ピッピッピッピ、とテーブルの上に置いたマターがやかましく鳴っていることに気がつき、ラルフはまどろみから目を覚ました。同時に、不機嫌な様子でそれを手に取った。


上官殿の頼みは、ジークがどこかに行ってしまっているので終わらすことが出来ず、別に急ぐ用事でもないので放置した後、割り当てられている部屋にて、気持ちよく眠っていたところを叩き起こされたら、誰でも不機嫌になるだろう。


マターには色々と便利な機能がついており、その一つが通信という機能であった。あらかじめ、マターの放つ、人には感じることの出来ない”波”を登録しておくことで、マターを持つ者同士で話し合うことが出来るのだ。しかし、今ばかりはその機能が恨めしい。


宿舎のテーブルに無造作に置いてあるマターを手に取ったラルフは、通信相手を確かめ、余計不機嫌そうに顔をしかめた。


「……めんどくせぇなぁ」


ぼやき、ため息をつきつつも、彼は通信に出ることにする。
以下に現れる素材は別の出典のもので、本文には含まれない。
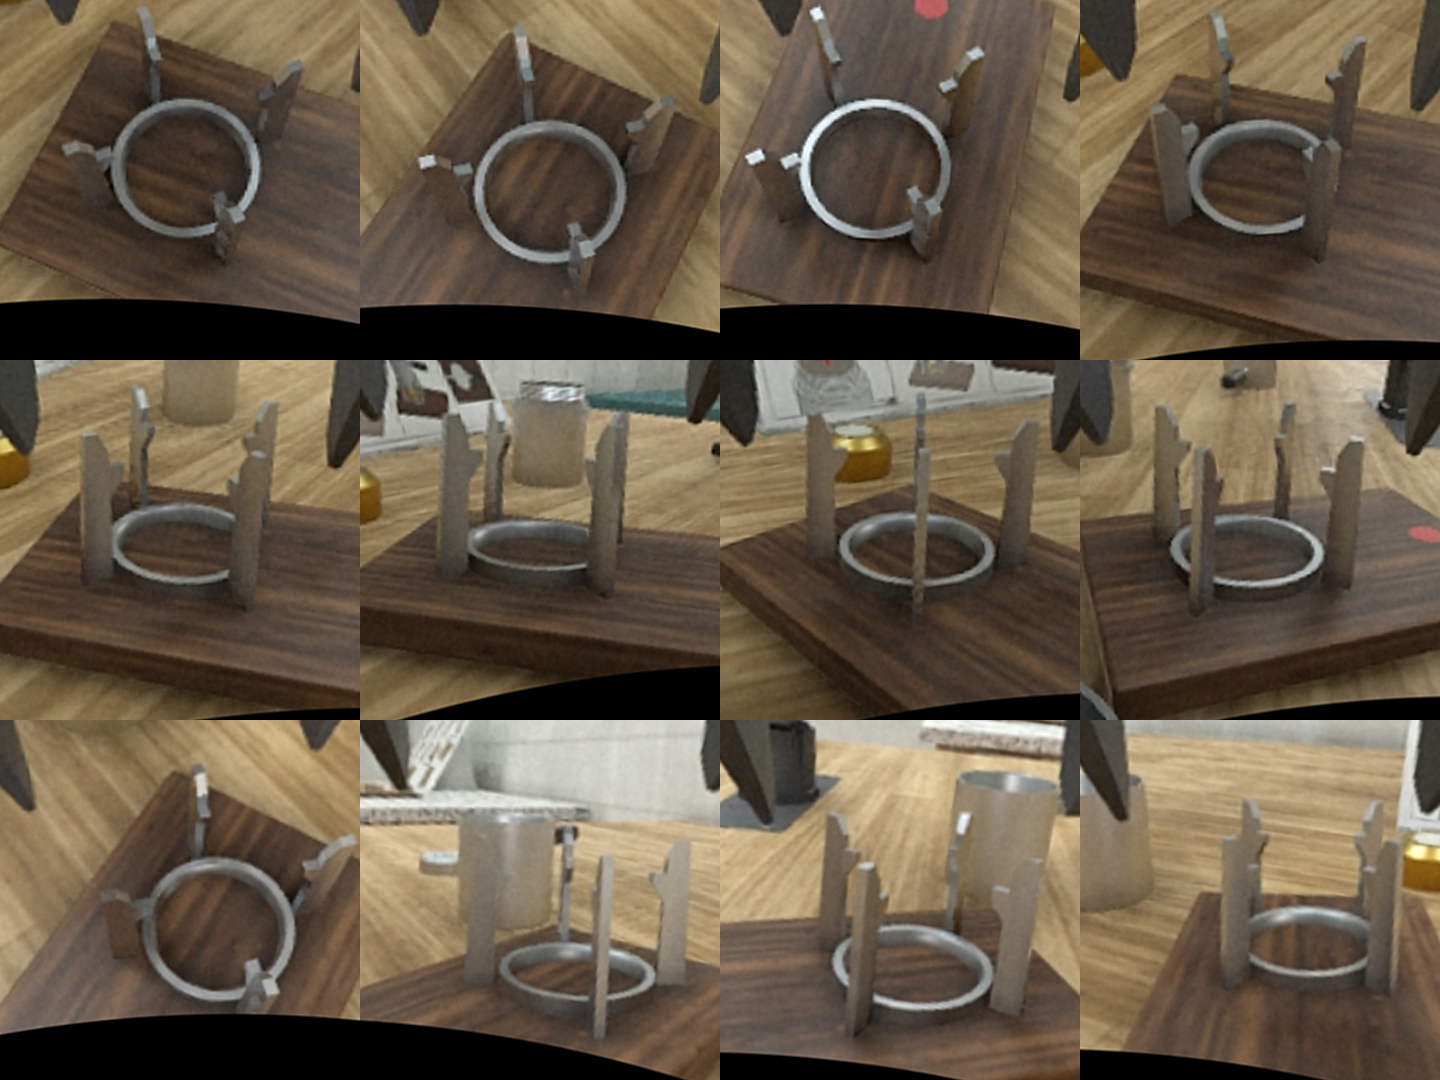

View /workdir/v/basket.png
これで出なかったら、後でめんどくさいことになるのが目に見えていたためだ。


「はい、こちらラルフ」


<遅い!!>


通信に出たとたん叫ばれたことに、ラルフは目を閉じて顔をそらした。その後、薄目を開けて恐る恐るマターに声をかける。


「……いきなり遅い! は、ないだろう?」


心底うんざりした様子で言ったが、相手側ーー上官殿には、その文句に付き合う余裕はないようだった。いつもなら彼のそんな物言いに何か反応を示す彼女だったが、珍しいことに何も返さず、切羽詰まった口調で捲し立てた。


<あなたに頼んだ仕事は一端中止、すぐに詰め所に来て! 今すぐによっ!!>


「待て待て待て。一体何があった? こちとら二日ぶりの睡眠に甘んじていた所なんだぞ。それを邪魔されて、あげくすぐにこいって。少しは落ちついて状況を説明しろ」


彼女のその物言いに、ラルフ自身何か嫌な予感を感じ取り、少しの軽口を叩きながら慌てている様子の相手を落ち着けようとする。


通信越しに、相手が深く息を吐いたのを聞取りながら、ラルフは相手の発言を待った。


<実はーー>


後に続く言葉を聞き、ラルフは睡魔が吹き飛んだのを自覚した。確かに、ここで気持ちよく眠っている場合ではない。


「すぐに行く! それから騎士団にも連絡を入れておけよっ!」


<もう入れたわよっ!>


憤慨したように喚く相手を無視して通信を切り、ラルフはベットから飛び起きる。マターを握り数秒後、彼の体が光に包まれ、それが消えると同時に警備隊の制服を着用していた。


宿舎の部屋から飛び出すと、彼と同様連絡を受けた警備隊の面々が青い顔で詰め所に走っていく。そのほとんどが、表情におびえたような物を浮かべている中、ラルフだけが落ちついた様子を見せていた。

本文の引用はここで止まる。